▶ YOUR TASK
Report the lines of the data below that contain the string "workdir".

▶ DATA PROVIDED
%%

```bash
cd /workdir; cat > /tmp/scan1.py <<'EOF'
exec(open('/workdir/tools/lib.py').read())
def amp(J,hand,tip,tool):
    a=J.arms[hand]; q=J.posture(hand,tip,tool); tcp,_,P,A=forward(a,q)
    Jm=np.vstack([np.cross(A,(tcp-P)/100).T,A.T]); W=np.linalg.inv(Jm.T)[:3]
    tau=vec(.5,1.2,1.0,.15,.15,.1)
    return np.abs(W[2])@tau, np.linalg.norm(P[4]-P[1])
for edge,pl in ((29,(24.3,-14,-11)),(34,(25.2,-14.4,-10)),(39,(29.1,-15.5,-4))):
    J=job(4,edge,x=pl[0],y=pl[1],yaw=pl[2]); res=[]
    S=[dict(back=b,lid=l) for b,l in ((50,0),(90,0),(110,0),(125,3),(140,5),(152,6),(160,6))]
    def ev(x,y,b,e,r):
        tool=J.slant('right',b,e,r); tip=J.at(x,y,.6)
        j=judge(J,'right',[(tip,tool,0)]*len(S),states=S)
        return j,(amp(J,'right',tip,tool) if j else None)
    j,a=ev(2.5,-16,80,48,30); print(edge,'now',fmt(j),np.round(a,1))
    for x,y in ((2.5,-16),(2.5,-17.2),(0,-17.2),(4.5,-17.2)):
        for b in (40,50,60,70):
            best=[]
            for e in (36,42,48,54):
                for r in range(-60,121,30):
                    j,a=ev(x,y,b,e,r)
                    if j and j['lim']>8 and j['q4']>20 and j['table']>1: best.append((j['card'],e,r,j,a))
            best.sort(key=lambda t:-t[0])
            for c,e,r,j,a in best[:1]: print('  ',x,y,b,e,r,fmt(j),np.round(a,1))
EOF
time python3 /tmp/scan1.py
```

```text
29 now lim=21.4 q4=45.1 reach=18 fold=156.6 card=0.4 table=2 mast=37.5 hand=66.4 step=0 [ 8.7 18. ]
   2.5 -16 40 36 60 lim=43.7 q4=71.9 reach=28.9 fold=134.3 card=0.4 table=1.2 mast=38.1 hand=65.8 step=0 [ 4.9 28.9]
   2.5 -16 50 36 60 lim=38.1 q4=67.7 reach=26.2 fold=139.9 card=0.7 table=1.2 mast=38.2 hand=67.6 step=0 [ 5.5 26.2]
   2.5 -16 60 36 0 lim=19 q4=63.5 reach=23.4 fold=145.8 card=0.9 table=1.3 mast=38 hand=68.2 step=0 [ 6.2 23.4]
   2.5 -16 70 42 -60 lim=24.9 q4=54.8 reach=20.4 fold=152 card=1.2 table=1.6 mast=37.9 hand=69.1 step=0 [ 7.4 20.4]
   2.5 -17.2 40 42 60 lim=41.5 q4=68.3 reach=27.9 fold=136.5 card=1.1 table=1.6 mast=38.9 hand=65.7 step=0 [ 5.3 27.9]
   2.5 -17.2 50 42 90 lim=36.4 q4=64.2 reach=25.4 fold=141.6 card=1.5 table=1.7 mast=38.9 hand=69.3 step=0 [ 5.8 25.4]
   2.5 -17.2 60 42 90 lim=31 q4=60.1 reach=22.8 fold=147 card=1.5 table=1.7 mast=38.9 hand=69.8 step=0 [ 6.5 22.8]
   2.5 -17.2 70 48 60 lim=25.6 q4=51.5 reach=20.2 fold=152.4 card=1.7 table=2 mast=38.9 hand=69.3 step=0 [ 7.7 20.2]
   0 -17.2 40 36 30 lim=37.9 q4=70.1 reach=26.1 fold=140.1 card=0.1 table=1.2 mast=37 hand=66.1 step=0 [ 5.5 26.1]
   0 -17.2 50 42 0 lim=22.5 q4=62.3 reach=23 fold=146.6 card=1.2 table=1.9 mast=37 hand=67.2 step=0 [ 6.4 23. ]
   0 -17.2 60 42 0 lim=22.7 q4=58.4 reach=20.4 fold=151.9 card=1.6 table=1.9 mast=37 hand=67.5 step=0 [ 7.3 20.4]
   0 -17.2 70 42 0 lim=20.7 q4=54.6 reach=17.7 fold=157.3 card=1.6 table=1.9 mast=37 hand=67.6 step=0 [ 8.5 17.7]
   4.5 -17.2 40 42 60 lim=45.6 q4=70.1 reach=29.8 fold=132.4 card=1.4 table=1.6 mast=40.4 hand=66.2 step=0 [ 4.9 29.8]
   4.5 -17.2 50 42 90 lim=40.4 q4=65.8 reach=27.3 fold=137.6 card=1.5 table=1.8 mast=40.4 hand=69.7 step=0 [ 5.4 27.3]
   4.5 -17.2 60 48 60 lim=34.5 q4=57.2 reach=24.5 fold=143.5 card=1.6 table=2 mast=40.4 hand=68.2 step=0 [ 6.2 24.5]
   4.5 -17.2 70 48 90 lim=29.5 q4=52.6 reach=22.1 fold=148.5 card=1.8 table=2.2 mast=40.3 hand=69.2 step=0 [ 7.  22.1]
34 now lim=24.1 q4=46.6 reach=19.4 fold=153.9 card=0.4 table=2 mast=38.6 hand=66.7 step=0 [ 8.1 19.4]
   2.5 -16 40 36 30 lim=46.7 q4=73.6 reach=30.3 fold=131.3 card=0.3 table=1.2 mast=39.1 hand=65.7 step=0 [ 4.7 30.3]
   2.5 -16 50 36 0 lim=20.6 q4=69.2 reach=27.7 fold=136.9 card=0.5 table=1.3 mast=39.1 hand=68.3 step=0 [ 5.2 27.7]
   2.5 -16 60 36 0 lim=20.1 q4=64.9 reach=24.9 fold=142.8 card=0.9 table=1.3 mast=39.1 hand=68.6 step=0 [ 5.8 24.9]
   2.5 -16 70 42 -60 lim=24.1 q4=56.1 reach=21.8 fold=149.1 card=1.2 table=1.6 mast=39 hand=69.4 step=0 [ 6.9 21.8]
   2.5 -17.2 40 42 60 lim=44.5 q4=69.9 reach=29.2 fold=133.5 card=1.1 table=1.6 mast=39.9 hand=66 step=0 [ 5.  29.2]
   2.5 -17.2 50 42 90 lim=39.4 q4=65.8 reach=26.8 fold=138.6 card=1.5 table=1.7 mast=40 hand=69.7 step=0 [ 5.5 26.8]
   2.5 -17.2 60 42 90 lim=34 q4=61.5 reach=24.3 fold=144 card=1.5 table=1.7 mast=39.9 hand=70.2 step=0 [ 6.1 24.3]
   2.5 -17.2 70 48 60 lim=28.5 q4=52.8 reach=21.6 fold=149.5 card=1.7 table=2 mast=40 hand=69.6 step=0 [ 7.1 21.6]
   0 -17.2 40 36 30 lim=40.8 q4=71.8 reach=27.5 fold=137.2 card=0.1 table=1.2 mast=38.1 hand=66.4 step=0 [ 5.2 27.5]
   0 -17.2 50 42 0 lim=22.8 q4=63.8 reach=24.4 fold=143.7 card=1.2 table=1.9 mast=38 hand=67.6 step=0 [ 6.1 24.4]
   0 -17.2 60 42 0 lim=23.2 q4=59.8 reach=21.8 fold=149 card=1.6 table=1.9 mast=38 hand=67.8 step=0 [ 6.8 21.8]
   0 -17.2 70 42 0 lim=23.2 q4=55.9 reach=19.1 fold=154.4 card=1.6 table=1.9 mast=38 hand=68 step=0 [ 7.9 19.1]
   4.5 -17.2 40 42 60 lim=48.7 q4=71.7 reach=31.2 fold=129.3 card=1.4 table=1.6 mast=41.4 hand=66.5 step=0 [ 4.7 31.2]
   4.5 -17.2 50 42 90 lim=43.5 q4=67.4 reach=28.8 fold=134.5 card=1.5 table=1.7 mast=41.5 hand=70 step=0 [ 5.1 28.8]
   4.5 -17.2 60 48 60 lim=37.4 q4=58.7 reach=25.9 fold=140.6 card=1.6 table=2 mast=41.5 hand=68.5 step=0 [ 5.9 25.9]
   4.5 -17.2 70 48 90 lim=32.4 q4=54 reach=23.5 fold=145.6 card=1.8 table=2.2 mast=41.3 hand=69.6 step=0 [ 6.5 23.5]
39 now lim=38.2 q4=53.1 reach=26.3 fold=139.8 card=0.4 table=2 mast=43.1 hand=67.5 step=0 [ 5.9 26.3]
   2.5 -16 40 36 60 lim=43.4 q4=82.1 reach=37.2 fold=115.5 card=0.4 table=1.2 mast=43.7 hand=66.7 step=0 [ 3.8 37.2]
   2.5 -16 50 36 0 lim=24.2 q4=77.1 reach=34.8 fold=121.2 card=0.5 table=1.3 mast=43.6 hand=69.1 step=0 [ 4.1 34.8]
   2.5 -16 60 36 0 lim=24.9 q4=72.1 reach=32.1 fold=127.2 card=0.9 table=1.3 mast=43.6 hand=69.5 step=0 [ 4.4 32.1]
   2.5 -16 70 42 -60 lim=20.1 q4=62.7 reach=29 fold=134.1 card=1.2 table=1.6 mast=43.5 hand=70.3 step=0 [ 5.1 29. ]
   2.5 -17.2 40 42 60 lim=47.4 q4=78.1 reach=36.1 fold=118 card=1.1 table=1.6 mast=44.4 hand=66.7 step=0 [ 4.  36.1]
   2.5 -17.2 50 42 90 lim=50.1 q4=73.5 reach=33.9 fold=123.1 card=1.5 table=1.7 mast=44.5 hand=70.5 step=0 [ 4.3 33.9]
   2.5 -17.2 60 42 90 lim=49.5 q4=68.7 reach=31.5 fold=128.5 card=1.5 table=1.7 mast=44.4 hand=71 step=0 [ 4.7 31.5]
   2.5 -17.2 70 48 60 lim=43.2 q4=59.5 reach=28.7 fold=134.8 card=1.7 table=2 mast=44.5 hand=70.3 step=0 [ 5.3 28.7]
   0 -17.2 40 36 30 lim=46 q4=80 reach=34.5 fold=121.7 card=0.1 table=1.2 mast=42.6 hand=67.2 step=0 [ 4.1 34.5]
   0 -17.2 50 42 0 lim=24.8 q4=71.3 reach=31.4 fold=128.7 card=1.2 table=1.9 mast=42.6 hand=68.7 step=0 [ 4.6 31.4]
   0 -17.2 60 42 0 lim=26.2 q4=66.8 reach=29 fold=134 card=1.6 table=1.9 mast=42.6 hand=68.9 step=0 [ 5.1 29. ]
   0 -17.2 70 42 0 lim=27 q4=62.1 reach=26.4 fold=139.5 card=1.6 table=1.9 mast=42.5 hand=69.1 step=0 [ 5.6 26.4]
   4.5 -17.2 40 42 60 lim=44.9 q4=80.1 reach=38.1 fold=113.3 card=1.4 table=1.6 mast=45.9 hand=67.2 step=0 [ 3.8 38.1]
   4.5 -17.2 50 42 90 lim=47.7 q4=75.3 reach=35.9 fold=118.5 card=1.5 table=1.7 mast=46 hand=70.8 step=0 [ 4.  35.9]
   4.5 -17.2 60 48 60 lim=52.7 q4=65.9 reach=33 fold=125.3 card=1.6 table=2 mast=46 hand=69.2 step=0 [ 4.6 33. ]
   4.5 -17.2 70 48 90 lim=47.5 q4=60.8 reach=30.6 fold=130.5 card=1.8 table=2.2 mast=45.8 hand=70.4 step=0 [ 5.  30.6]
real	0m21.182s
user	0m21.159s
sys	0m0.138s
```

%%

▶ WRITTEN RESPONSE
cd /workdir; cat > /tmp/scan1.py <<'EOF'
exec(open('/workdir/tools/lib.py').read())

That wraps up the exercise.